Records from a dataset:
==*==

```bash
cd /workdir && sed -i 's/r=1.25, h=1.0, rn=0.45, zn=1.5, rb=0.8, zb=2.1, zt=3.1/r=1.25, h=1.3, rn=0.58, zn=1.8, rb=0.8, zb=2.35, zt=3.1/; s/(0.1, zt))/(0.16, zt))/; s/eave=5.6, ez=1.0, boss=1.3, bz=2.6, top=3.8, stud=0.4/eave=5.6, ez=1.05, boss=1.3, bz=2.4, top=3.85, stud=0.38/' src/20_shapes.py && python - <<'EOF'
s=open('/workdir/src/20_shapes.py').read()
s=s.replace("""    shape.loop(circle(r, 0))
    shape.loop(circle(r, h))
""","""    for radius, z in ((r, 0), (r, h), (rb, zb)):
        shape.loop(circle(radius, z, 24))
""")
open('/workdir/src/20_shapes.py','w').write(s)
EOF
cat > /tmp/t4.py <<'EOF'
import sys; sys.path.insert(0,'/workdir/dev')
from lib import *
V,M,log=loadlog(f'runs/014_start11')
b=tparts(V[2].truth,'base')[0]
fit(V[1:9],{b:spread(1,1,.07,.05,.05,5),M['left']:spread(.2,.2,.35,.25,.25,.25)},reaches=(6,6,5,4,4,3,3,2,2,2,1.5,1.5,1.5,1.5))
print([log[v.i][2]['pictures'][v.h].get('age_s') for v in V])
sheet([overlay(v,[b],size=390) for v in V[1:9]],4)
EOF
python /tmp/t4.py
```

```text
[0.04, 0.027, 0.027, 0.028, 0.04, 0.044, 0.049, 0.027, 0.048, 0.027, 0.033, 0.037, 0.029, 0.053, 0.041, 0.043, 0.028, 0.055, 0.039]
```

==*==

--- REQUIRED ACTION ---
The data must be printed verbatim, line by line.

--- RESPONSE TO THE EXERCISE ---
```bash
cd /workdir && sed -i 's/r=1.25, h=1.0, rn=0.45, zn=1.5, rb=0.8, zb=2.1, zt=3.1/r=1.25, h=1.3, rn=0.58, zn=1.8, rb=0.8, zb=2.35, zt=3.1/; s/(0.1, zt))/(0.16, zt))/; s/eave=5.6, ez=1.0, boss=1.3, bz=2.6, top=3.8, stud=0.4/eave=5.6, ez=1.05, boss=1.3, bz=2.4, top=3.85, stud=0.38/' src/20_shapes.py && python - <<'EOF'
s=open('/workdir/src/20_shapes.py').read()
s=s.replace("""    shape.loop(circle(r, 0))
    shape.loop(circle(r, h))
""","""    for radius, z in ((r, 0), (r, h), (rb, zb)):
        shape.loop(circle(radius, z, 24))
""")
open('/workdir/src/20_shapes.py','w').write(s)
EOF
cat > /tmp/t4.py <<'EOF'
import sys; sys.path.insert(0,'/workdir/dev')
from lib import *
V,M,log=loadlog(f'runs/014_start11')
b=tparts(V[2].truth,'base')[0]
fit(V[1:9],{b:spread(1,1,.07,.05,.05,5),M['left']:spread(.2,.2,.35,.25,.25,.25)},reaches=(6,6,5,4,4,3,3,2,2,2,1.5,1.5,1.5,1.5))
print([log[v.i][2]['pictures'][v.h].get('age_s') for v in V])
sheet([overlay(v,[b],size=390) for v in V[1:9]],4)
EOF
python /tmp/t4.py
```

```text
[0.04, 0.027, 0.027, 0.028, 0.04, 0.044, 0.049, 0.027, 0.048, 0.027, 0.033, 0.037, 0.029, 0.053, 0.041, 0.043, 0.028, 0.055, 0.039]
```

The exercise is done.